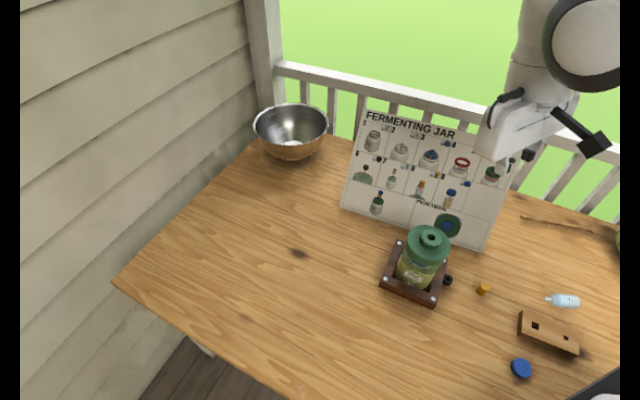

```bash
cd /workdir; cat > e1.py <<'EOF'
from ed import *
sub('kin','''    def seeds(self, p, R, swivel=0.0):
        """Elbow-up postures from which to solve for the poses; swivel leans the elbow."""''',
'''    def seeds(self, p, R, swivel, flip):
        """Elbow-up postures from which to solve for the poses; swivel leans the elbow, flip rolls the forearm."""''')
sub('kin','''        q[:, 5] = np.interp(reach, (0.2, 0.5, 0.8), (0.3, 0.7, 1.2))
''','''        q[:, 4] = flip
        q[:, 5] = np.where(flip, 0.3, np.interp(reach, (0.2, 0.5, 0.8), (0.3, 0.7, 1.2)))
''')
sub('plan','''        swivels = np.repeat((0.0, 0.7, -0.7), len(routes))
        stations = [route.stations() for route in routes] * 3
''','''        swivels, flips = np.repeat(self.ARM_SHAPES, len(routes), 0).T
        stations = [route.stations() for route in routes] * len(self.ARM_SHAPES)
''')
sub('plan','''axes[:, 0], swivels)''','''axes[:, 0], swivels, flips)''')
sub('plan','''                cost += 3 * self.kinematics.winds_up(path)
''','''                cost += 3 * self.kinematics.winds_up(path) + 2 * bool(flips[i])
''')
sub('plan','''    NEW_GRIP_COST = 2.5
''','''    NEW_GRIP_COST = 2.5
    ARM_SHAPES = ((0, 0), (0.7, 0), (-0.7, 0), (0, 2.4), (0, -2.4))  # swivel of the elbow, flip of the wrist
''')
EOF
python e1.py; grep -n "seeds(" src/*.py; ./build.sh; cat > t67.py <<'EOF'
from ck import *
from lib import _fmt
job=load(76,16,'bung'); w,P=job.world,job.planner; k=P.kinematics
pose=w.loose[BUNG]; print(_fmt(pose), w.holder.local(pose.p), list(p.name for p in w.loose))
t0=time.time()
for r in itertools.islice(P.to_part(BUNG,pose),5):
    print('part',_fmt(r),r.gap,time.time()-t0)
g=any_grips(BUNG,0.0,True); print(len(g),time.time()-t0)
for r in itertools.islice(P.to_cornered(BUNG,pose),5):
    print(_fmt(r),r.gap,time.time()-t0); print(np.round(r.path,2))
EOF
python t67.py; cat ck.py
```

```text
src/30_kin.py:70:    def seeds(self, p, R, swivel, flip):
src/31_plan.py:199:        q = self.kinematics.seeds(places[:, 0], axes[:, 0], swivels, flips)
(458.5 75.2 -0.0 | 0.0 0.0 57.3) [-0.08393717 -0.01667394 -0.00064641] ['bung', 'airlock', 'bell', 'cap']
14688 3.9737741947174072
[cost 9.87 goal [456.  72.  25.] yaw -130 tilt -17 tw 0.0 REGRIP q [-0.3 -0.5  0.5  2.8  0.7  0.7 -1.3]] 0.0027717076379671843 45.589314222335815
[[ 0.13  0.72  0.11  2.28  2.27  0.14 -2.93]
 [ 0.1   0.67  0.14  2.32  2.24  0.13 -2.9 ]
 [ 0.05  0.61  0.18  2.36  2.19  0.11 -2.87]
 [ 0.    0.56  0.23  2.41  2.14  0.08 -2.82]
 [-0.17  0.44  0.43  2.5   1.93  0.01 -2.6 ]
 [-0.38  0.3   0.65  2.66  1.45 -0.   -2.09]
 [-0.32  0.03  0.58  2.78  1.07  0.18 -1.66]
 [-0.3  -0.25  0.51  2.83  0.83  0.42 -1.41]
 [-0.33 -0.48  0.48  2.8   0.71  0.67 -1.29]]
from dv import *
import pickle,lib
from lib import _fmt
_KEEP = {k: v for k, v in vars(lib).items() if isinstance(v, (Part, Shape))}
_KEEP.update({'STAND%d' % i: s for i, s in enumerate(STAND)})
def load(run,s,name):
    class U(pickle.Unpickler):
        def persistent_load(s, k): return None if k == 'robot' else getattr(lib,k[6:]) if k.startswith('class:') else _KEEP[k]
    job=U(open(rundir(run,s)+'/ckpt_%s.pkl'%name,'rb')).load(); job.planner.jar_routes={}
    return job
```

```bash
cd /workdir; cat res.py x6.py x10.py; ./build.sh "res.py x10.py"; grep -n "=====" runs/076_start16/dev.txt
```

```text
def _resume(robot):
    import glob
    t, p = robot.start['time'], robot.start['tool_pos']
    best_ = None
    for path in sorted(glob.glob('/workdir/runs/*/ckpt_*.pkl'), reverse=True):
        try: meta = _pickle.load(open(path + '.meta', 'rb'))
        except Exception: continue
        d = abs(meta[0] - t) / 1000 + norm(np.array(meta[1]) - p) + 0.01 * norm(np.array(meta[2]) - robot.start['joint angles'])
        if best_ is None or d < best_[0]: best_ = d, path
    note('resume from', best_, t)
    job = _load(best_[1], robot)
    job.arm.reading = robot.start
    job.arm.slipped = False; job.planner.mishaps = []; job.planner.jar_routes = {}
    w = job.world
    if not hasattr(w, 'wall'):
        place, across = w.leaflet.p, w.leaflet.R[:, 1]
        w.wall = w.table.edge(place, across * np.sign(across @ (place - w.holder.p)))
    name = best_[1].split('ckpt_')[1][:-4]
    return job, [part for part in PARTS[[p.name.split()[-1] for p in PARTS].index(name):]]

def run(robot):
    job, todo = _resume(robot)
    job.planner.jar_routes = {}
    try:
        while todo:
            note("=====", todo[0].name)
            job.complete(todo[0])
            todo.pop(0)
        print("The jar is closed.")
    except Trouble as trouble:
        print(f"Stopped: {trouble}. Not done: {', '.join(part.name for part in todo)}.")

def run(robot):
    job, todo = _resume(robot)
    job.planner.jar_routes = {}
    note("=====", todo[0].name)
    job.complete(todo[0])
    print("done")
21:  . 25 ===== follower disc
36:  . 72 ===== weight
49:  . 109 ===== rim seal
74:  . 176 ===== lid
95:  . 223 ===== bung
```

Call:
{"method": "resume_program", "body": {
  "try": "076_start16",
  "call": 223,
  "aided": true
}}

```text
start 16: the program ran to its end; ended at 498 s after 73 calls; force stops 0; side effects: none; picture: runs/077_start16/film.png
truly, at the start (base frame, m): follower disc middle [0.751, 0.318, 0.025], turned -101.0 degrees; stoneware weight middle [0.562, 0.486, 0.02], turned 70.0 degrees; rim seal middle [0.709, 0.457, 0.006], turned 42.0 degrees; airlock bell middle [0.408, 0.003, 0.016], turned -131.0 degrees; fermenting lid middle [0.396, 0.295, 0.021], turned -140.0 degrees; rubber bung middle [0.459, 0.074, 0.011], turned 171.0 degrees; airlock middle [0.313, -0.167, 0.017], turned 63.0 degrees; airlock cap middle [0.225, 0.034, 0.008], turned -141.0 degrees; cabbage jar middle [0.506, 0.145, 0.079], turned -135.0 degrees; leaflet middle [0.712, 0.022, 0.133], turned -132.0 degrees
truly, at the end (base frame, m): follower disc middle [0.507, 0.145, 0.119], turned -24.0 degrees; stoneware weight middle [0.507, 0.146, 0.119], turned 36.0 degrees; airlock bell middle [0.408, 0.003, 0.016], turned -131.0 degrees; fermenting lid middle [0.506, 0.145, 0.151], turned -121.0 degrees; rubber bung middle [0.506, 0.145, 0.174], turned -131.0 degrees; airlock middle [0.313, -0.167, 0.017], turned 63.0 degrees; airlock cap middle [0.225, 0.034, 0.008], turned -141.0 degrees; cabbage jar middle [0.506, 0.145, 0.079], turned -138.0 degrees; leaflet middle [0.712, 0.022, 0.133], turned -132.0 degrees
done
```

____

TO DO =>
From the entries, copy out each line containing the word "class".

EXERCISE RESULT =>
    class U(pickle.Unpickler):
        def persistent_load(s, k): return None if k == 'robot' else getattr(lib,k[6:]) if k.startswith('class:') else _KEEP[k]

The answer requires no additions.